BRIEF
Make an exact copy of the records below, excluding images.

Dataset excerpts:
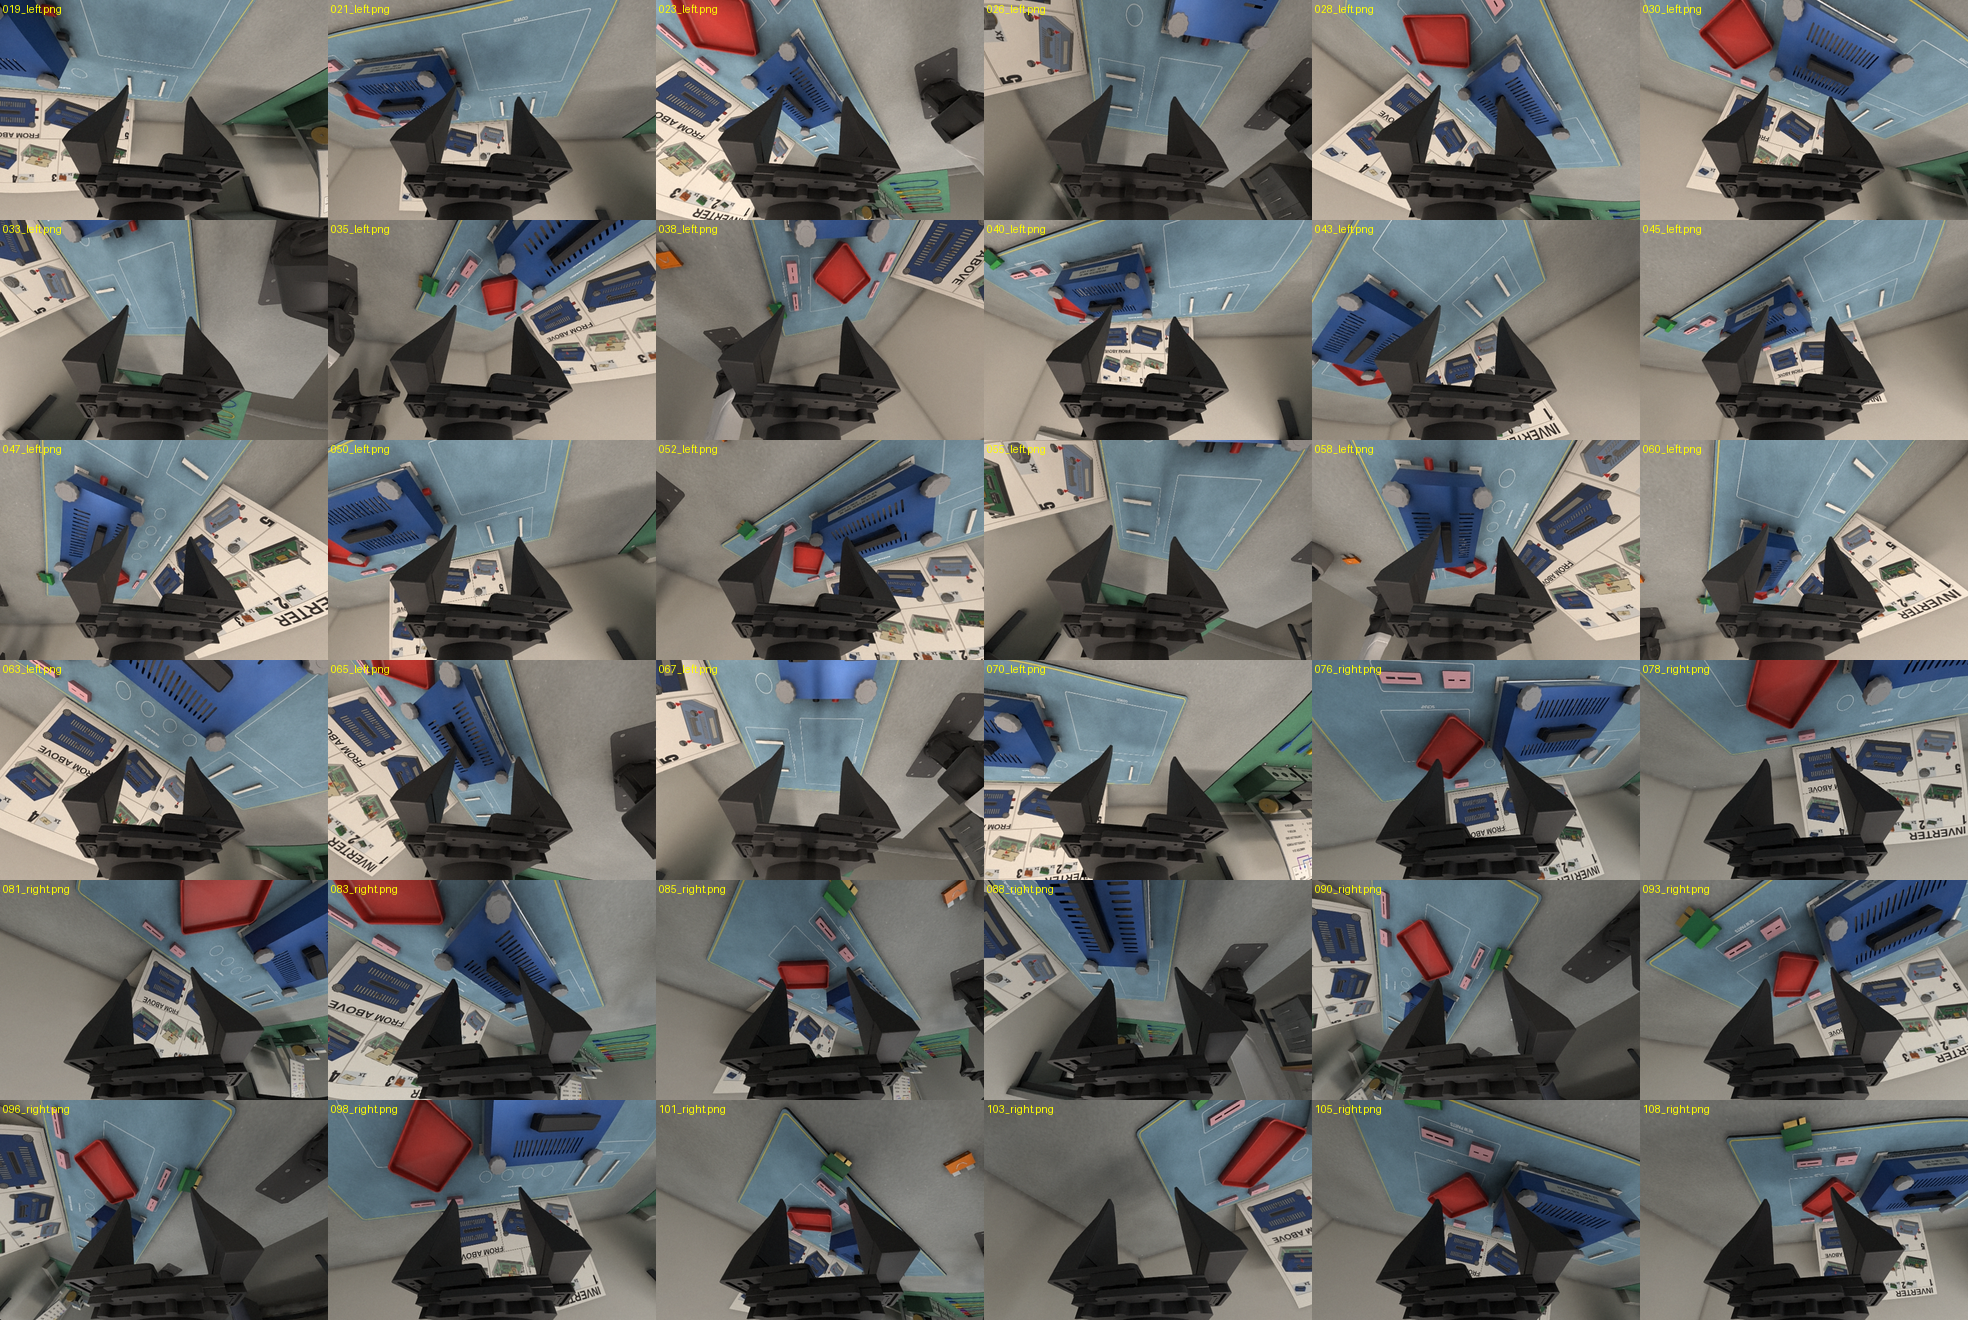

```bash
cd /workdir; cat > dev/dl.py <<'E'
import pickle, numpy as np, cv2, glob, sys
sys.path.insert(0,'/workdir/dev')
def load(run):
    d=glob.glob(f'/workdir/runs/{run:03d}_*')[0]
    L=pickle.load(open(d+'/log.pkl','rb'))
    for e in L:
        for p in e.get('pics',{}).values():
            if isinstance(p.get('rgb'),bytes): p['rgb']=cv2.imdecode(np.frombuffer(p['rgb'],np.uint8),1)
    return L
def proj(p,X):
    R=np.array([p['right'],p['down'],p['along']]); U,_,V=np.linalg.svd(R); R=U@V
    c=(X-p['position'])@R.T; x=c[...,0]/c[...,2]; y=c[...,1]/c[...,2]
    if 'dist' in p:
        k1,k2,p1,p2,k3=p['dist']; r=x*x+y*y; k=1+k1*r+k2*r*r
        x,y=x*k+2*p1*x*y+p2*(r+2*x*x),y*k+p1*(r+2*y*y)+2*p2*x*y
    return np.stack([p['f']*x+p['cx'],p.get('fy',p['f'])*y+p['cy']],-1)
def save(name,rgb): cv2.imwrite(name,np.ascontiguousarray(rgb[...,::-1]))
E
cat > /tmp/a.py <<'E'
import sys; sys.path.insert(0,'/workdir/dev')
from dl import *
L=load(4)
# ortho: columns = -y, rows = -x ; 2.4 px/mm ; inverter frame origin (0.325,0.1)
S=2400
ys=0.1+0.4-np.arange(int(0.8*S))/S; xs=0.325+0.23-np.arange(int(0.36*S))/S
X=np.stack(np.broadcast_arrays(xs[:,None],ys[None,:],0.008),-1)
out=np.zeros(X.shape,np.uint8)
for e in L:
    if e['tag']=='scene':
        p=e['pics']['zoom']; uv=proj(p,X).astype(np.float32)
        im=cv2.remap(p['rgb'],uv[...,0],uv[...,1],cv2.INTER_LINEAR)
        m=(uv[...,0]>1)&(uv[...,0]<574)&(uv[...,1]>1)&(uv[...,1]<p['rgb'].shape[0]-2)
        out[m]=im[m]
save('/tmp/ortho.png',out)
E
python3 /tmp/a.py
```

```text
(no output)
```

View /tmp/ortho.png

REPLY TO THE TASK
```bash
cd /workdir; cat > dev/dl.py <<'E'
import pickle, numpy as np, cv2, glob, sys
sys.path.insert(0,'/workdir/dev')
def load(run):
    d=glob.glob(f'/workdir/runs/{run:03d}_*')[0]
    L=pickle.load(open(d+'/log.pkl','rb'))
    for e in L:
        for p in e.get('pics',{}).values():
            if isinstance(p.get('rgb'),bytes): p['rgb']=cv2.imdecode(np.frombuffer(p['rgb'],np.uint8),1)
    return L
def proj(p,X):
    R=np.array([p['right'],p['down'],p['along']]); U,_,V=np.linalg.svd(R); R=U@V
    c=(X-p['position'])@R.T; x=c[...,0]/c[...,2]; y=c[...,1]/c[...,2]
    if 'dist' in p:
        k1,k2,p1,p2,k3=p['dist']; r=x*x+y*y; k=1+k1*r+k2*r*r
        x,y=x*k+2*p1*x*y+p2*(r+2*x*x),y*k+p1*(r+2*y*y)+2*p2*x*y
    return np.stack([p['f']*x+p['cx'],p.get('fy',p['f'])*y+p['cy']],-1)
def save(name,rgb): cv2.imwrite(name,np.ascontiguousarray(rgb[...,::-1]))
E
cat > /tmp/a.py <<'E'
import sys; sys.path.insert(0,'/workdir/dev')
from dl import *
L=load(4)
# ortho: columns = -y, rows = -x ; 2.4 px/mm ; inverter frame origin (0.325,0.1)
S=2400
ys=0.1+0.4-np.arange(int(0.8*S))/S; xs=0.325+0.23-np.arange(int(0.36*S))/S
X=np.stack(np.broadcast_arrays(xs[:,None],ys[None,:],0.008),-1)
out=np.zeros(X.shape,np.uint8)
for e in L:
    if e['tag']=='scene':
        p=e['pics']['zoom']; uv=proj(p,X).astype(np.float32)
        im=cv2.remap(p['rgb'],uv[...,0],uv[...,1],cv2.INTER_LINEAR)
        m=(uv[...,0]>1)&(uv[...,0]<574)&(uv[...,1]>1)&(uv[...,1]<p['rgb'].shape[0]-2)
        out[m]=im[m]
save('/tmp/ortho.png',out)
E
python3 /tmp/a.py
```

```text
(no output)
```

View /tmp/ortho.png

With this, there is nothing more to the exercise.